La réouverture qui s'annonce d'ores et déjà comme un casse-tête et menace (pour reprendre la liste des prochains opéras prévus) d'achever non seulement Carmen mais aussi Don José et tout le Walhalla, a déjà causé une huitième mort à Maria Callas, promet un Elixir d'amour non seulement faux mais empoisonné, une Iphigénie en Tauride version Warlikowski qui ne sortira pas de sa maison de retraite.
Stéphane Lissner ajoute un autre élément : « Il faudra certainement revoir les prix des places. » Le Directeur rappelle en cela, quoiqu'en quelques mots, la double peine -et même en fait la triple peine- pour les salles d'opéras qui ne savent pas quand elles rouvriront, qui verront leurs frais augmenter (plusieurs d'entre elles n'ont aucune idée de comment financer des mesures sanitaires pour leurs établissements, ne serait-ce que la désinfection des lieux afin de laisser le personnel revenir travailler) et leurs ressources diminuer (plusieurs nous ont déjà annoncé qu'elles baisseront le prix des places pour inciter le public à revenir, alors que le nombre des abonnements diminue aussi, sans parler des inquiétudes sur les rentrées de mécénats ou encore les baisses de revenus annexes tels que boissons-restauration sur place, voire dans certains cas des baisses de subventions).

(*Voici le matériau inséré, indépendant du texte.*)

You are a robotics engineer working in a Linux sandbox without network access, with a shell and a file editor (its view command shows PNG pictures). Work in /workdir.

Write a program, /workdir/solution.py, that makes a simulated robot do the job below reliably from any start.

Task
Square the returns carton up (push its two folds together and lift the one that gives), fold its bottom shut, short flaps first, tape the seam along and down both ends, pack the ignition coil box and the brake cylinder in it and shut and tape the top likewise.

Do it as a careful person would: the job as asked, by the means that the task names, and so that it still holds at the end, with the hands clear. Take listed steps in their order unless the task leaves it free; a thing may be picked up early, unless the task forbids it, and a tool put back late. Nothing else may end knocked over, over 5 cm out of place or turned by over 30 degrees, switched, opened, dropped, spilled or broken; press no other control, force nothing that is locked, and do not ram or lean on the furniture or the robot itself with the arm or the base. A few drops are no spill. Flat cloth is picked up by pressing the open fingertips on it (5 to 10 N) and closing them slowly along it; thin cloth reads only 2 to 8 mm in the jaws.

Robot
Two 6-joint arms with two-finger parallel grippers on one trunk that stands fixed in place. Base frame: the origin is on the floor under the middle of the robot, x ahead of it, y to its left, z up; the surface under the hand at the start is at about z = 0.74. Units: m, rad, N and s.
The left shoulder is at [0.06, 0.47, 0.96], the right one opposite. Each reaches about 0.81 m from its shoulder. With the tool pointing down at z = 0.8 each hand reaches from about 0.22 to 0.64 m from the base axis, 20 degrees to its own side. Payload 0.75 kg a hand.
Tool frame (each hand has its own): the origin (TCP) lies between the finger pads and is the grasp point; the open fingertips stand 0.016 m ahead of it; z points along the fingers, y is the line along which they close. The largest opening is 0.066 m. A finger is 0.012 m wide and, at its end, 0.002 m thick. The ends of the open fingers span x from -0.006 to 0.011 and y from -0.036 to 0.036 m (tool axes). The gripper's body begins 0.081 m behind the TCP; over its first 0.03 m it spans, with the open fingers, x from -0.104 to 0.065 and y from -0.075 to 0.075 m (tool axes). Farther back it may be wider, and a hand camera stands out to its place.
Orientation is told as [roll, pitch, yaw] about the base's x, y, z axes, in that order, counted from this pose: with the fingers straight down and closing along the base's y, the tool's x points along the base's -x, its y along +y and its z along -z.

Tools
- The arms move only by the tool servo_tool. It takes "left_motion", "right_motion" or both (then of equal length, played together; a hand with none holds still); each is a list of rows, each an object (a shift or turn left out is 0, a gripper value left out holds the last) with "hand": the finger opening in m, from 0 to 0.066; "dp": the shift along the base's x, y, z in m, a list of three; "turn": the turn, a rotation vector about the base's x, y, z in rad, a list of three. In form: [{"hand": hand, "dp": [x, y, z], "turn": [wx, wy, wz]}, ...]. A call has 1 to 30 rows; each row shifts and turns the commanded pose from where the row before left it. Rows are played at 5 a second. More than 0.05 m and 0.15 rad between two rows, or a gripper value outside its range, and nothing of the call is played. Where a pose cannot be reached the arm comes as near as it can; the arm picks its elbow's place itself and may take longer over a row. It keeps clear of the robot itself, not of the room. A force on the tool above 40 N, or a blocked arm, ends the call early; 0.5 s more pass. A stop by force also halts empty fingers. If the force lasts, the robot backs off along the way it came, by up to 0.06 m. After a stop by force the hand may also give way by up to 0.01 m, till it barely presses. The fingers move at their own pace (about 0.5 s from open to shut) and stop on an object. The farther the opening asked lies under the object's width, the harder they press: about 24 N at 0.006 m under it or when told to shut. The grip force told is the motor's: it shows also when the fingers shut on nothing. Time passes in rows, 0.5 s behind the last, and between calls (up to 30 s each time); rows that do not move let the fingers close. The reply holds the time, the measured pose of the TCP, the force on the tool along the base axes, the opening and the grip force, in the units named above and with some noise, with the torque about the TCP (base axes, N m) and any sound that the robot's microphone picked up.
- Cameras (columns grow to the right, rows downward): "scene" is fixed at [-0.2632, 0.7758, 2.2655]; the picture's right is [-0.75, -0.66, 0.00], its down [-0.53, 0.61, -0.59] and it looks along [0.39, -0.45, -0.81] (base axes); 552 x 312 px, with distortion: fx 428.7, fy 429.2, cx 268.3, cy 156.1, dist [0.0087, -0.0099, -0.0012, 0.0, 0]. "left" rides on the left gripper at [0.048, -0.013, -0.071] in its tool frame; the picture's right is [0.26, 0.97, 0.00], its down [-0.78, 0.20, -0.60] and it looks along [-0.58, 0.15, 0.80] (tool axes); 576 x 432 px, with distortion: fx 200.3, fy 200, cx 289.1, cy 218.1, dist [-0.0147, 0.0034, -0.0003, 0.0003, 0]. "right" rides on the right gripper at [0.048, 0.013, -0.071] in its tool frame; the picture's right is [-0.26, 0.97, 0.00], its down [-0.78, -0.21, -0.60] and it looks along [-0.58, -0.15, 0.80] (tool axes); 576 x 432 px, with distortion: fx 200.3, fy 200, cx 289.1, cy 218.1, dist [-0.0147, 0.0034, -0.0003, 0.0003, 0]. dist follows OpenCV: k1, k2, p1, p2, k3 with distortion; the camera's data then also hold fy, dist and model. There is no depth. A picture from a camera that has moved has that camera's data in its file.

« La crise que nous vivons aura au moins servi à mettre en lumière de façon très crue la situation du service public, poursuit Stéphane Lissner, qui quittera ses fonctions fin juillet 2021. De manière particulièrement dramatique dans le domaine de la santé, de façon moins directe mais néanmoins désastreuse dans celui de la culture. » Là encore difficile de saisir l'enjeu de ces propos, qu'il s'agisse d'une remise en question de l'embauche de personnels fonctionnaires par l'opéra et/ou de l'investissement des gouvernants dans la culture -sachant que l'Opéra de Paris reçoit les deux tiers des subventions publiques pour les théâtres lyriques.
À l'inverse et dans le même article du Monde, le Directeur d'une autre prestigieuse institution musicale parisienne donne des éléments de réflexion concrets. Laurent Bayle évoque ainsi comme hypothèse pour la rentrée à la Philharmonie de Paris : "tout reconstruire pour garder quelques événements-phares assortis d'un travail soigné de captation."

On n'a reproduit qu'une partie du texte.